Investigating the Perceived Precision and validity of a Field-Deployable Machine Learning-based Tool to Detect Post-Traumatic Stress Disorder (PTSD) Hyperarousal Events
This work addresses the need for naturalistic validation of PTSD detection tools to improve adoption and sustainable use in remote monitoring, though it is incremental as it builds on prior computational methods.
The study investigated the perceived precision of a machine learning-based tool for detecting PTSD hyperarousal events in a naturalistic home setting with PTSD patients, finding over 65% perceived precision and suggesting that longitudinal exposure may calibrate user trust in automation.

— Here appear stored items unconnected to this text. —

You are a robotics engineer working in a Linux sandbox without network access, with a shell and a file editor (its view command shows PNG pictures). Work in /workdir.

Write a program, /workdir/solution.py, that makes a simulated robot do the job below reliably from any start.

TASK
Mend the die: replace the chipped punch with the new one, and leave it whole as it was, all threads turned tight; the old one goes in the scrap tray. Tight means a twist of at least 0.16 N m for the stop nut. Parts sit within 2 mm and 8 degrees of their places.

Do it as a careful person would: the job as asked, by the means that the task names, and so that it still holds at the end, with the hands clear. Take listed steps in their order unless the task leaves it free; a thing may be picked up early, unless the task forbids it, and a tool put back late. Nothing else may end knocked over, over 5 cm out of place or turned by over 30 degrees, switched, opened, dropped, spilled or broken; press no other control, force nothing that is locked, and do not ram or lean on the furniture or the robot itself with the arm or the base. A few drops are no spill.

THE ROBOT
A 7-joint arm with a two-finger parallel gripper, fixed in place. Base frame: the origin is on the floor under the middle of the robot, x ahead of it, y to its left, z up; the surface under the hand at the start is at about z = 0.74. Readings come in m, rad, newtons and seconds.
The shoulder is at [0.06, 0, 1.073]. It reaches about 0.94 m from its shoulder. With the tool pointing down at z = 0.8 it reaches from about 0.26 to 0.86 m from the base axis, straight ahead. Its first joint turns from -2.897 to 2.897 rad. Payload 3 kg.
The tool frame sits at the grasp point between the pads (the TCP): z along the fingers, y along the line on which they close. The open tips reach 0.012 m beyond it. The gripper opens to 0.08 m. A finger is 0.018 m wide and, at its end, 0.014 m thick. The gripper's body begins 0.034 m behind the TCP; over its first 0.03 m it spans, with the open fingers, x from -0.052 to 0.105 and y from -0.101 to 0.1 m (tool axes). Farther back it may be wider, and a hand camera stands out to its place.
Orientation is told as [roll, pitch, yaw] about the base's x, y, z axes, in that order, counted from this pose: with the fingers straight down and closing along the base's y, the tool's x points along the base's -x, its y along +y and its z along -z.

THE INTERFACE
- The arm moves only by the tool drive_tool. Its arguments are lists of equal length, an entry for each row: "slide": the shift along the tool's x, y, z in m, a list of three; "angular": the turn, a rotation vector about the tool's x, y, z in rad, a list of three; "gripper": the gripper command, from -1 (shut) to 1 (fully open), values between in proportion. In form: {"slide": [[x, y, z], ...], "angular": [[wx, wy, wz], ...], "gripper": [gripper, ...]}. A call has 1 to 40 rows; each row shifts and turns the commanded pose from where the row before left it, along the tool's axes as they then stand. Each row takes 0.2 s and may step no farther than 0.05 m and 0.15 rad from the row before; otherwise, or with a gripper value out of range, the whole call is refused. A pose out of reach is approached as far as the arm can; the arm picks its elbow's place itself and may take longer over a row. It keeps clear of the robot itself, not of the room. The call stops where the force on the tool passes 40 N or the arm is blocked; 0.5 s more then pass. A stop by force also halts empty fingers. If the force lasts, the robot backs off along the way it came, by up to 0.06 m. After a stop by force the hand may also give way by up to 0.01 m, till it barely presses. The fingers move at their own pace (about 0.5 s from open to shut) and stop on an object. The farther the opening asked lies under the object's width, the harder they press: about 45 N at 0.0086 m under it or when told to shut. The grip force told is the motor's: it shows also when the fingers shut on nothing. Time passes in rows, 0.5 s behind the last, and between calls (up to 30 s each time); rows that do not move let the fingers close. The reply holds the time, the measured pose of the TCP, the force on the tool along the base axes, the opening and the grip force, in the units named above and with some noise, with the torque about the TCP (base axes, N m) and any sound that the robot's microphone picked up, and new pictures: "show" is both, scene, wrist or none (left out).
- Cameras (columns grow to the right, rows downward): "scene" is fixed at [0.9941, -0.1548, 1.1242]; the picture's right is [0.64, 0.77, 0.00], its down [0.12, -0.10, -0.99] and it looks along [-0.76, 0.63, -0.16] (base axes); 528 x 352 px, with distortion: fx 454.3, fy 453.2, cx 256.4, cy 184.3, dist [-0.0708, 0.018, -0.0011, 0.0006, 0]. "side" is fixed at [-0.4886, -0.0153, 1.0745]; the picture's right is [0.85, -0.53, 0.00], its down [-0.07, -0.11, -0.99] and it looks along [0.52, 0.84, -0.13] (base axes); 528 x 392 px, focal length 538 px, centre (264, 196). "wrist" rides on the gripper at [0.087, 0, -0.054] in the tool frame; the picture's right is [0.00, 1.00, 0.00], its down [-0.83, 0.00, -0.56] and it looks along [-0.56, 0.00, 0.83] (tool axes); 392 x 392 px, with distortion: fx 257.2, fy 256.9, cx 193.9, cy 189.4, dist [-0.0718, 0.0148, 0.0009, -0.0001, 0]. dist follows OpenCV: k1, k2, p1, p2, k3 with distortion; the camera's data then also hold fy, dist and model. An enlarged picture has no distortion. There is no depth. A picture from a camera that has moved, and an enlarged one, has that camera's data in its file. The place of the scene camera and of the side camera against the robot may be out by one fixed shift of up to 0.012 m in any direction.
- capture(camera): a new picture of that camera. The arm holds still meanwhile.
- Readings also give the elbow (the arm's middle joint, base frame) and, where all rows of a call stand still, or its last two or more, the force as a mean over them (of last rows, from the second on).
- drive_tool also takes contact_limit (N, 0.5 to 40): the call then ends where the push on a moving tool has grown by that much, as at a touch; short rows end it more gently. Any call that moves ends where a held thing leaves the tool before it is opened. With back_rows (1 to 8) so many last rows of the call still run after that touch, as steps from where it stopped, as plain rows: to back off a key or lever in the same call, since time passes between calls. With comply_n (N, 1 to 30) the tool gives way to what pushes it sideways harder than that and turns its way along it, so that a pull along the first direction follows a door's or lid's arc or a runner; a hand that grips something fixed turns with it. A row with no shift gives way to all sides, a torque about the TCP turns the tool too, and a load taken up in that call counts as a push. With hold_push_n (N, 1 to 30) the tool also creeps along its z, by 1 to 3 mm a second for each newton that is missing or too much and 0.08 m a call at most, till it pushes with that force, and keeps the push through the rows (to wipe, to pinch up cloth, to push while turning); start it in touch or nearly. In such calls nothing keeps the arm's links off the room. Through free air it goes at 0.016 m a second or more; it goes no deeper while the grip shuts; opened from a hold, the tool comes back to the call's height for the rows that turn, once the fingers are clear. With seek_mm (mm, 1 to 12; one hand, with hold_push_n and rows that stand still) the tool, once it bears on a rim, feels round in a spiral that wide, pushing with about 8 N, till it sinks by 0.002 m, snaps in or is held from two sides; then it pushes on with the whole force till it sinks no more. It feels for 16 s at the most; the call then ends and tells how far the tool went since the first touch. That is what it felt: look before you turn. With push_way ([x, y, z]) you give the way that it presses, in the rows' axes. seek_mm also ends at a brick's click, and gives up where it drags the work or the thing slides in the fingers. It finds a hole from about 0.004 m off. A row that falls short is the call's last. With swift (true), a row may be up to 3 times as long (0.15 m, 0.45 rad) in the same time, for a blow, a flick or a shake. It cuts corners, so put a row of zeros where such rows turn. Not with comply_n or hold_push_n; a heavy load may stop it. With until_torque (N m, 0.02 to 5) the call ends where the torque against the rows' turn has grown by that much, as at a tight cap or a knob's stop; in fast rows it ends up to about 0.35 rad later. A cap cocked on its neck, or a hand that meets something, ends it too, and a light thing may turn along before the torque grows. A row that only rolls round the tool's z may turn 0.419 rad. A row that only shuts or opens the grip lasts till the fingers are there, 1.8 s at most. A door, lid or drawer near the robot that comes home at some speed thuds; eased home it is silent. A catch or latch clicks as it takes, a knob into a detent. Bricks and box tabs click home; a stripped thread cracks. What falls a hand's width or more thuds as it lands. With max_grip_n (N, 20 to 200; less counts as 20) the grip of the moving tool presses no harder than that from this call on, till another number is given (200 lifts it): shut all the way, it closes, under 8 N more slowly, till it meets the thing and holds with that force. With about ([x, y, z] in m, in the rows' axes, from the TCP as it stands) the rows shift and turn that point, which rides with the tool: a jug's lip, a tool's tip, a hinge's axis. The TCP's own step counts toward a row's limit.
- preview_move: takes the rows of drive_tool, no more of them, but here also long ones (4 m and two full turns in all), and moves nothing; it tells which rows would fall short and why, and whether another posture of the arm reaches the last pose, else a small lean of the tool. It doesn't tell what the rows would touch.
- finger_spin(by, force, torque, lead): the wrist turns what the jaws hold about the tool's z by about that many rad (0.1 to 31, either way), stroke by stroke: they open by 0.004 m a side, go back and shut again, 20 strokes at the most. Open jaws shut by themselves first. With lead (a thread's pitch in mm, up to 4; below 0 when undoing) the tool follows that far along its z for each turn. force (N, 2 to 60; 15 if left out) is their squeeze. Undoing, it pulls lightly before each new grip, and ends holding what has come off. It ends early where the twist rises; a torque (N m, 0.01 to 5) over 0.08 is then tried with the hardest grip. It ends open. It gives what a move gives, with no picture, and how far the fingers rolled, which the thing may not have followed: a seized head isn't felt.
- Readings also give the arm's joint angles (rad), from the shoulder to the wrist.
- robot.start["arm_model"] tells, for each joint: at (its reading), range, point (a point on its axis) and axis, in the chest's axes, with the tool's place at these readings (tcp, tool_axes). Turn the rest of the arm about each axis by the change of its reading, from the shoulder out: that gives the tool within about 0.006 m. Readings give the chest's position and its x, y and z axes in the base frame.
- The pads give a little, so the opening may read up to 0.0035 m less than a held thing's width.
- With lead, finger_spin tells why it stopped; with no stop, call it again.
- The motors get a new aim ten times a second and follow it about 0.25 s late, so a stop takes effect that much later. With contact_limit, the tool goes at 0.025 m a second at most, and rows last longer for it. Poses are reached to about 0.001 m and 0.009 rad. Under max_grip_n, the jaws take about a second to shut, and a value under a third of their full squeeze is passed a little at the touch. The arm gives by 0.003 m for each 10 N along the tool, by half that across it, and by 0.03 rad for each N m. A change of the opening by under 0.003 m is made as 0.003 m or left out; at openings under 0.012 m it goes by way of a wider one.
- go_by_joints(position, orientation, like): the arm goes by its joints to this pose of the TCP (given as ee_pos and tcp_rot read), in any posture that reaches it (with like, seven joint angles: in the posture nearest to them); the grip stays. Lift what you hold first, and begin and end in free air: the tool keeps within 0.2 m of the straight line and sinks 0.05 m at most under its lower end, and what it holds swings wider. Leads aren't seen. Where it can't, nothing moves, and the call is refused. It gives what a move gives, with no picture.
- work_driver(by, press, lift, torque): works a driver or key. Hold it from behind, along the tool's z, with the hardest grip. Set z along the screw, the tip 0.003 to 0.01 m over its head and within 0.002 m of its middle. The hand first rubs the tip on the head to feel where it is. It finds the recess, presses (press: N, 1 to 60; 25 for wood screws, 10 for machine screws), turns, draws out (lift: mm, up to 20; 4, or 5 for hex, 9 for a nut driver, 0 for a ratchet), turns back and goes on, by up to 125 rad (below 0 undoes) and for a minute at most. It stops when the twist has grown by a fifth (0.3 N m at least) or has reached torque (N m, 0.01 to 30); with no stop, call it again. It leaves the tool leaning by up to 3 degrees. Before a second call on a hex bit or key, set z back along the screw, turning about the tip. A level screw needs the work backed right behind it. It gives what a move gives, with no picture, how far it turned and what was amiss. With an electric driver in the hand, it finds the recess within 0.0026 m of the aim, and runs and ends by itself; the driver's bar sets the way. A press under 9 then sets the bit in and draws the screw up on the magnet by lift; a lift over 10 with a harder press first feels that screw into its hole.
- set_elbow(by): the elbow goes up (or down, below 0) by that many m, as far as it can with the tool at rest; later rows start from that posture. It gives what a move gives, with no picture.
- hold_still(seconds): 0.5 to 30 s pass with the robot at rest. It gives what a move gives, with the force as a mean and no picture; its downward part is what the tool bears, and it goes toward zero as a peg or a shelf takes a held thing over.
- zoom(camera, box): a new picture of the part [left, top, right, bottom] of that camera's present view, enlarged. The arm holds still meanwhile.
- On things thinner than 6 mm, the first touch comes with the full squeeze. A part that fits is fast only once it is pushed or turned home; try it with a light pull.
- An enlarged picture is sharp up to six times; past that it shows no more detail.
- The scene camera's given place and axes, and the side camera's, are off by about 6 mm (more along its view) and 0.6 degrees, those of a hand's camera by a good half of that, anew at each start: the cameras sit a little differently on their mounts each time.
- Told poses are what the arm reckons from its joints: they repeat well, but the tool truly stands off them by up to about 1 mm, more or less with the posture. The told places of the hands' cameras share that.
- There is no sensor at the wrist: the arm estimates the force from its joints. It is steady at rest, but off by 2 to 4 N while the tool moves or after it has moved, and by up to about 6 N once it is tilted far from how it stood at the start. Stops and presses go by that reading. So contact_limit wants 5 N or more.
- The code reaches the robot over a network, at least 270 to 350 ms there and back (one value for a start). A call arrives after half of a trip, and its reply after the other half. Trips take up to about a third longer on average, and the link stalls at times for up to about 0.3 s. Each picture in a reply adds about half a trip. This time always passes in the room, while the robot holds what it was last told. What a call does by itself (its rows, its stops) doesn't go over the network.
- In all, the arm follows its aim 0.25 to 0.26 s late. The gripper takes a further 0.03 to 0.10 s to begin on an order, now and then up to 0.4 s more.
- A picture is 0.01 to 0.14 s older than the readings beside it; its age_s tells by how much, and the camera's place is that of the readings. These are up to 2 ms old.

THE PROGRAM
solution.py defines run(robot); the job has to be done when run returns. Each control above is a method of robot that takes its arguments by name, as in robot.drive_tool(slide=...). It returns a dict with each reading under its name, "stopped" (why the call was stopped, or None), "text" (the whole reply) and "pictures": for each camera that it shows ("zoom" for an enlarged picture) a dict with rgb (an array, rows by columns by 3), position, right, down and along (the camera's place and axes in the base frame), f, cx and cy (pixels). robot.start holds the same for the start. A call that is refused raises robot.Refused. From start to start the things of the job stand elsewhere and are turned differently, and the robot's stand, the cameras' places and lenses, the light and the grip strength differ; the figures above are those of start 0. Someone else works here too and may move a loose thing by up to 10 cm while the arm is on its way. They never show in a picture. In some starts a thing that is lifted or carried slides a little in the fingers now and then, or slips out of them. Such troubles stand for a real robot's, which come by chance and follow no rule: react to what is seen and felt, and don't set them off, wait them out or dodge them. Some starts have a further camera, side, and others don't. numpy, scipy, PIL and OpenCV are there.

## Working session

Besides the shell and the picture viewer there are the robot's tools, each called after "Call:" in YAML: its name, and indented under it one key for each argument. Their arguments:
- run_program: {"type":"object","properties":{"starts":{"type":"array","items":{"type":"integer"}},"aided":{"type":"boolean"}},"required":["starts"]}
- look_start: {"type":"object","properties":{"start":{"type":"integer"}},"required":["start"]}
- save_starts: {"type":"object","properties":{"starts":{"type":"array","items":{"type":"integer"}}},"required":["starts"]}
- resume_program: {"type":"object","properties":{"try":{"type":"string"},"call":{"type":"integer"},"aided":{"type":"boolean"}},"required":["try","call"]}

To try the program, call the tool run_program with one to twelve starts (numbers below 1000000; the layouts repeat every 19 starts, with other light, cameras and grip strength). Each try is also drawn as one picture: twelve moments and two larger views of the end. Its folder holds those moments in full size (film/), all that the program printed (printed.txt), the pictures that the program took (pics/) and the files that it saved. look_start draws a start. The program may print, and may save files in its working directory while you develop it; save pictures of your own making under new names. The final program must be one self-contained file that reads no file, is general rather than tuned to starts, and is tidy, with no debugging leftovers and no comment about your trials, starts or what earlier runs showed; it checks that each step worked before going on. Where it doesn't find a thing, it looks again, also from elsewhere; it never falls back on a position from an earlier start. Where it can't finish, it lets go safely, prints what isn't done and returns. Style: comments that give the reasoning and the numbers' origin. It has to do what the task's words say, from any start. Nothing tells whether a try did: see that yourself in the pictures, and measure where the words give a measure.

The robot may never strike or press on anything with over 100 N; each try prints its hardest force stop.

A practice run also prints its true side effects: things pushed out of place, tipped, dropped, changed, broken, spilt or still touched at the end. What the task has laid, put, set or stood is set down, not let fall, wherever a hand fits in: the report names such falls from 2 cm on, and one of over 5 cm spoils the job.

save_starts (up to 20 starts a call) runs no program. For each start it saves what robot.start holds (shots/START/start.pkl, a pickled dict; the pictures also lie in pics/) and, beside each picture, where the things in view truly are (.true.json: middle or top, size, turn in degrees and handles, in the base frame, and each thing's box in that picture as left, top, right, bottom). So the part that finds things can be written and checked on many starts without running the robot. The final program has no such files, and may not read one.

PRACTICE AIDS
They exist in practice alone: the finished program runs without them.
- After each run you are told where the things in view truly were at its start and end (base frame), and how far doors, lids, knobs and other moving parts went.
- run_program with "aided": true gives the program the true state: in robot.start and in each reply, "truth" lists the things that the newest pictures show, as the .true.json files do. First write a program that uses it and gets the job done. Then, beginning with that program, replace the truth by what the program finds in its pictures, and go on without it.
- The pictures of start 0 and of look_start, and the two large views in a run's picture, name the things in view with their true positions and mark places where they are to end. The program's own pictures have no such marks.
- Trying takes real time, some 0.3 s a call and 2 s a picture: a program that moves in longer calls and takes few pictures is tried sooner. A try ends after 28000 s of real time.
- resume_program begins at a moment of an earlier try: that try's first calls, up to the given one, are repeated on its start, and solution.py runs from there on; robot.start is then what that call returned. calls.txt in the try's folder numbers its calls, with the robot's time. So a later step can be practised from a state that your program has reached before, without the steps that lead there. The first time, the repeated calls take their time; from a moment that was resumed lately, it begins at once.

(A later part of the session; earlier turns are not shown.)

Post Traumatic Stress Disorder is a psychiatric condition experienced by individuals after exposure to a traumatic event. Prior work has shown promise in detecting PTSD using physiological data such as heart rate. Despite the promise shown by the machine learning based algorithms for PTSD, the validation approaches used in previous research largely rely on theoretical and computational validation methods rather than naturalistic evaluations that account for users perceived precision and validity. Previous research has shown that users perceptions of physiological changes may not always align well with automated detection of such variables and such misalignment may lead to distrust in automated detection which may affect adoption or sustainable usage of such technologies. Therefore, the goal of this article is to investigate the perceived precision of the PTSD hyperarousal detection tool (developed previously) in a home study with a group of PTSD patients. Naturalistic evaluation of such data driven algorithms may provide foundational insight into the efficacy of such tools for non intrusive and cost efficient remote monitoring of PTSD symptoms and will pave the way for their future adoption and sustainable use. The results showed over sixty five percent of perceived precision in naturalistic validation of the detection tool. Further, the results indicated that longitudinal exposure to the detection tool might calibrate users trust in automation.